Suppose you are an analyst in the oil refinery industry

Suppose you are an analyst in the oil refinery industry and are responsible for estimating the equilibrium price and quantity of home heating oil. To do so, you must consider factors that can affect the supply of and demand for heating oil.

Determinants of the demand for heating oil include household income, the price of an oil furnace (a complementary good for heating oil), and the price of natural gas (a substitute good for heating oil). Determinants of the supply of heating oil include the cost of crude oil and the cost of refining crude oil into home heating oil.

Use the calculator to help you answer the following questions. You will not be graded on any changes you make to the calculator.

(Note: Once you enter a value in a white field, the graph and any corresponding amounts in each grey field will change accordingly.)

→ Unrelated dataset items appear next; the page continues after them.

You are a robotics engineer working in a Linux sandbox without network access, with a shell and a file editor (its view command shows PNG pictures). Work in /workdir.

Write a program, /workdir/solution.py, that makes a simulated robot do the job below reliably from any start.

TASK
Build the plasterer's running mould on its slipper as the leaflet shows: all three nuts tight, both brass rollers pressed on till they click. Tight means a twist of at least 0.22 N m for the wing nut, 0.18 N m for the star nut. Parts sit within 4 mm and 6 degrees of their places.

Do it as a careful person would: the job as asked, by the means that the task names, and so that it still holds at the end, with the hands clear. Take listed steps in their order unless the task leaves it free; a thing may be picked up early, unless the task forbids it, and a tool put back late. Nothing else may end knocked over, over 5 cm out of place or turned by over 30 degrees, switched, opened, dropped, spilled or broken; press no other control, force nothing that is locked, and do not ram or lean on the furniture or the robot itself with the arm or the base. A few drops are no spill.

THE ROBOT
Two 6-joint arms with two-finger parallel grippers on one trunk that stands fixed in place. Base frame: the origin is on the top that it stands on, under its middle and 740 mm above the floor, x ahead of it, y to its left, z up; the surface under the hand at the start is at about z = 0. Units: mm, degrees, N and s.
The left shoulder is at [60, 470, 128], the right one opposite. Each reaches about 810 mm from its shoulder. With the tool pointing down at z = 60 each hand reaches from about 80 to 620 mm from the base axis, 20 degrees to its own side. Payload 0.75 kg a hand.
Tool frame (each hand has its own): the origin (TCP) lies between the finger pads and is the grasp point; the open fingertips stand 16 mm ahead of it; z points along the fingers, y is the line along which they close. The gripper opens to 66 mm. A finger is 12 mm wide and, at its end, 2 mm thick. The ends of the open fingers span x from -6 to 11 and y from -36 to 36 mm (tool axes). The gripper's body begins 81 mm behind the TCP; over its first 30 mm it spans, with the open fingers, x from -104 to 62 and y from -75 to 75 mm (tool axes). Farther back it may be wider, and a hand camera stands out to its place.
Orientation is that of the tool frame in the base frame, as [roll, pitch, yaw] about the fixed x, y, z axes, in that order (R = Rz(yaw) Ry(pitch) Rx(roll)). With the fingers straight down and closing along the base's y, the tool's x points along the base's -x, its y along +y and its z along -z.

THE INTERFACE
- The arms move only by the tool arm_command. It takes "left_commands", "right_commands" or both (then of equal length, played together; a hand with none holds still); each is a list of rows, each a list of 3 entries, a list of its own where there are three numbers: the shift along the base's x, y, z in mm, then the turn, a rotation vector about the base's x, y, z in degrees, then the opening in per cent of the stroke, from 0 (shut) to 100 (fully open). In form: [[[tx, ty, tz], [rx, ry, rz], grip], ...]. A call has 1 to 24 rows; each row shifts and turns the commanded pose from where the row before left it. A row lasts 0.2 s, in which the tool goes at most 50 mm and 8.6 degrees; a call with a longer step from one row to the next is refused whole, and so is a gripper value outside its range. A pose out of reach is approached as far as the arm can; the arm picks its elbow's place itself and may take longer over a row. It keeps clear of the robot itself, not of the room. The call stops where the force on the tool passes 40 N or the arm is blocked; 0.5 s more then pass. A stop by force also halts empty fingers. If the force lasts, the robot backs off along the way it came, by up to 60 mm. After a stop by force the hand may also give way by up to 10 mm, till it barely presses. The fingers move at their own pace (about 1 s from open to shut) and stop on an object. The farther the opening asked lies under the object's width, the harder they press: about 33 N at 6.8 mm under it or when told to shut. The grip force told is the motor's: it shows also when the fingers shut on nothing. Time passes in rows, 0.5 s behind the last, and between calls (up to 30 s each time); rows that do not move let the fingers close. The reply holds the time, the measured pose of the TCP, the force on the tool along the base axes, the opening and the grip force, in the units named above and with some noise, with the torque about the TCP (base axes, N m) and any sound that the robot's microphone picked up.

Initially, the price of natural gas is $10 per 1,000 cubic feet, the price of an oil furnace is $2,000, the average annual household income is $40,000, the cost of crude oil is $25 per barrel of heating oil, and the cost of refining oil is $15 per barrel of heating oil.

The equilibrium quantity in this market is_________________ thousand barrels of heating oil per day, and the equilibrium price is $____________________ per barrel.

Suppose that the cost of crude oil decreases from $25 to $20 for each barrel of heating oil produced. Assuming that the rest of the determinants of supply and demand for heating oil remain equal to their initial values, the market will eventually reach a new equilibrium price of $ ___________________per barrel.

Reset the calculator to its initial values. (Hint: When you click in the box of any changed values, you will see a circular arrow to the left of the box that enables you to reset numbers to their initial values.)

Suppose that instead of a change in the cost of producing heating oil, there was an increase in average annual income from $40,000 to $50,000. If the price of heating oil were to remain at the initial equilibrium price you found in the first question, there would be ( a shortage or supply or a surplus) of heating oil, which would exert (downward or upward) pressure on prices.